Under the terms of the Joint Comprehensive Plan of Action reached in July 2015, Iran agreed to intrusive inspections and limitations on its nuclear program. In return, the United States and its five major partners — Russia, China, France, Britain and Germany — agreed to remove restrictions on Iranian oil sales, lift certain financial limitations and clear the way for investments by foreign countries. Iranians celebrated noisily in the streets of Tehran after the deal was signed.
Iran’s oil sales jumped. Its exports of nonagricultural products doubled and its imports of nonagricultural products soared 12-fold.
For the United States, the deal meant that the White House would waive restrictions allowing international firms to conduct business — including oil transactions — through the Central Bank of Iran.
The current waiver expires Saturday. If Trump does not issue a new one, his administration would start asking oil traders and companies around the world — including in European countries that support the nuclear deal — to cut purchases, according to Richard Nephew, a senior researcher at Columbia University’s Center on Global Energy Policy. Nephew was a key part of the U.S. team that negotiated the Iran deal.
Since new sanctions under Trump would include penalties against any company doing business in the United States, European refiners would be likely to comply. They account for about a quarter of Iranian exports. Refiners and traders in Asia, however, could end up getting bargains.
“I’ve talked to more than enough companies — they understand what the sanctions environment will look like and what will be asked of them by the U.S. government,” Nephew said. “And so they are already looking ahead to see whether they need to make reductions. And presumably those that don’t intend to comply, they’re licking their chops at what kind of discounted oil they may be able to get from Iran.”
Before reaching a deal with Iran, the Obama administration pressed oil companies into making “significant” cuts in purchases, usually about 20 percent, every 180 days. Iran’s oil sales were reduced by more than 1 million barrels a day.

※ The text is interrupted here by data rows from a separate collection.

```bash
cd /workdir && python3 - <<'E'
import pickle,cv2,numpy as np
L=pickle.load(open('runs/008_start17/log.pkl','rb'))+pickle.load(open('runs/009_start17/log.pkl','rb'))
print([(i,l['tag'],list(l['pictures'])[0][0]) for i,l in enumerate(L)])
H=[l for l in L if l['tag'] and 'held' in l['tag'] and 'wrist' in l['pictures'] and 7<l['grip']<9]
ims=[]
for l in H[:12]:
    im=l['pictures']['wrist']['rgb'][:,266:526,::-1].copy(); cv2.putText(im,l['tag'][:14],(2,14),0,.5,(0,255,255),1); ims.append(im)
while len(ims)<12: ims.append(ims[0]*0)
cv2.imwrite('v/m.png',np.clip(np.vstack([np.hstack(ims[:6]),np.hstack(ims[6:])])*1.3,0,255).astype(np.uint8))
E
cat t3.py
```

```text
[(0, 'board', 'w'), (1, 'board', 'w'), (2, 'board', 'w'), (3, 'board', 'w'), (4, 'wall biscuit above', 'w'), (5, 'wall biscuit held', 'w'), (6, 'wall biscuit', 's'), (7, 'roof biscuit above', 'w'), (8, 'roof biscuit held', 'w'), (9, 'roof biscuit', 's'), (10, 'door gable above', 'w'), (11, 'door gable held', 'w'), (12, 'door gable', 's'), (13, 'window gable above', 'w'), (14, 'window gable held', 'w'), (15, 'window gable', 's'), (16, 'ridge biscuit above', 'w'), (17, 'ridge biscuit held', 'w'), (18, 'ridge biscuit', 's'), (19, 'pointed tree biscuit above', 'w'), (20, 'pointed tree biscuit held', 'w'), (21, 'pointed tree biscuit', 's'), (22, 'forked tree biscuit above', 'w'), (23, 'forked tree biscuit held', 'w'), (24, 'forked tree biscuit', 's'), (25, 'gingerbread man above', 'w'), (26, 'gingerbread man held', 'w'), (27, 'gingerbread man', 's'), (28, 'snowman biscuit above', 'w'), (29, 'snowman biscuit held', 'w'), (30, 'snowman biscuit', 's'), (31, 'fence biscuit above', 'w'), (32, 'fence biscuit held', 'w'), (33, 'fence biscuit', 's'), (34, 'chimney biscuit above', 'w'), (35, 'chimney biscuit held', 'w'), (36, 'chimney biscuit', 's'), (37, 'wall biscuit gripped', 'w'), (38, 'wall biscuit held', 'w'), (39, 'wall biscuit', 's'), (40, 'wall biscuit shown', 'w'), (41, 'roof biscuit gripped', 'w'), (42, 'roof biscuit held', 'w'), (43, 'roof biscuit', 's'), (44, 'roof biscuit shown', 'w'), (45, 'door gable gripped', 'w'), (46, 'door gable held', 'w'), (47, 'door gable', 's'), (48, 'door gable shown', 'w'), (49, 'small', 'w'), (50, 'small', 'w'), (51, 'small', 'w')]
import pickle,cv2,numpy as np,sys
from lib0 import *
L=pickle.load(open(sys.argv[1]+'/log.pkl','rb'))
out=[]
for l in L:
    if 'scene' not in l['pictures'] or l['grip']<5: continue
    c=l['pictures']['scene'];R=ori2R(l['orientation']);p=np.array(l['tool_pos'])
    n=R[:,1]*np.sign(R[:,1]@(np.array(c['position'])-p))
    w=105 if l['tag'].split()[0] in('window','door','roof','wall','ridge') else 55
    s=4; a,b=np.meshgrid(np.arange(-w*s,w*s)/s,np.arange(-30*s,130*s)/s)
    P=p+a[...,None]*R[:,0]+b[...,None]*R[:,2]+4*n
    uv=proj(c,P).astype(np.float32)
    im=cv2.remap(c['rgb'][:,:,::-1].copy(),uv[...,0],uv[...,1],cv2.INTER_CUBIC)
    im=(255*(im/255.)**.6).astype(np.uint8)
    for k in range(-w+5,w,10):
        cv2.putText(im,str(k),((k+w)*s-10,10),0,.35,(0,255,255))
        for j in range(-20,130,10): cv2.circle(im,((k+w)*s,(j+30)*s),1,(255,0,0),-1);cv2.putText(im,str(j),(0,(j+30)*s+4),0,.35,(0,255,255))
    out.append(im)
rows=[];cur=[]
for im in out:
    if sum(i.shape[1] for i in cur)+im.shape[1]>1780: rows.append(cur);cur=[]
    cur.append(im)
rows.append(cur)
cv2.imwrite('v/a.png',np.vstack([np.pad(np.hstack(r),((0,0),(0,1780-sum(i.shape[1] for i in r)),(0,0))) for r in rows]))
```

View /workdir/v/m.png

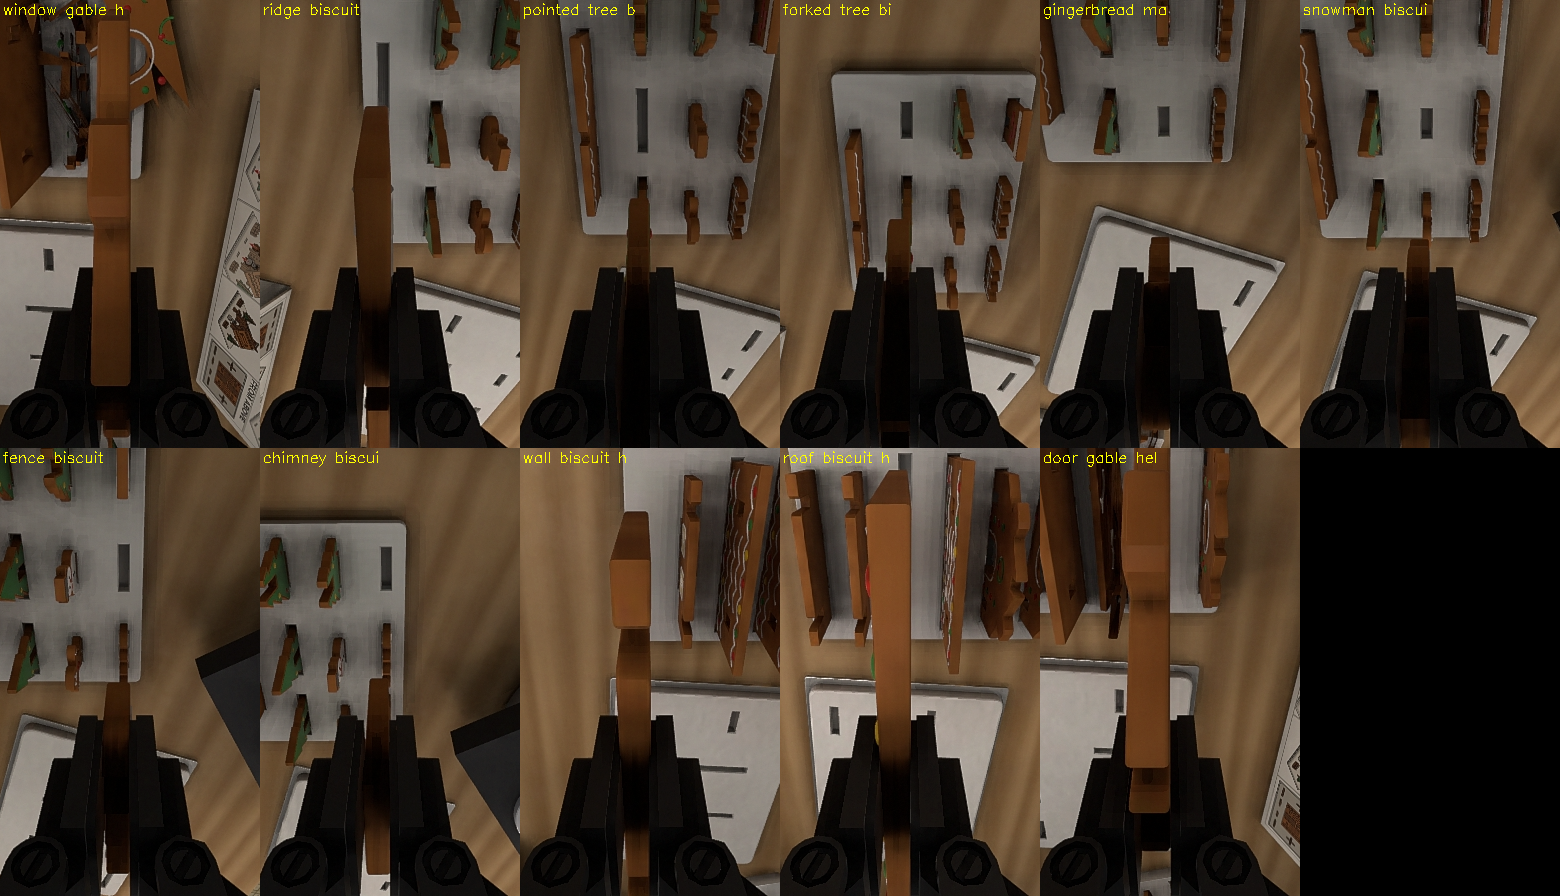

The flood of U.S. shale oil that began in 2009 easily offset the loss of Iranian exports. Saudi Arabia, Iran’s rival and a leading critic of the nuclear deal, also pledged to make up any loss of Iranian production. Crude prices remained low.
Now, however, cuts in Iranian exports would have more effect. Political turmoil in Venezuela has lowered oil exports. Global oil demand is rising thanks to faster economic growth. Global inventories of petroleum are lower than they’ve been for nearly four years. And so far the Saudis, eager to drive down inventories further, have not offered to make up for Iranian crude taken off the market.
The reduction in Iranian oil exports would also hurt the Islamic republic at home. Crude oil and petroleum products make up more than 60 percent of Iranian export revenue and a large proportion of the state budget.
Iran has some room to deal with a decision by Trump to undercut the deal. Djavad Salehi-Isfahani, professor of economics at Virginia Tech, said in an email that “it will take a while for sanctions to get as bad as they were in 2013, when Iran’s oil exports hit a low.”
There is a United Nations process that would take two or three months to unfold. European leaders might challenge secondary sanctions on their companies and, he added, even 1.5 million barrels a day in oil exports would generate about $40 billion a year in revenue. And Iran has built up cash reserves.
The biggest cost of a change in U.S. policy could be political. Trump could end up weakening the hand of Iran’s moderate president, Hassan Rouhani, who supported the deal.
Salehi-Isfahani wrote recently that “if Rouhani ever held the key to the door of prosperity, as he was fond of saying in his 2013 presidential campaign, he failed to locate the keyhole in time.”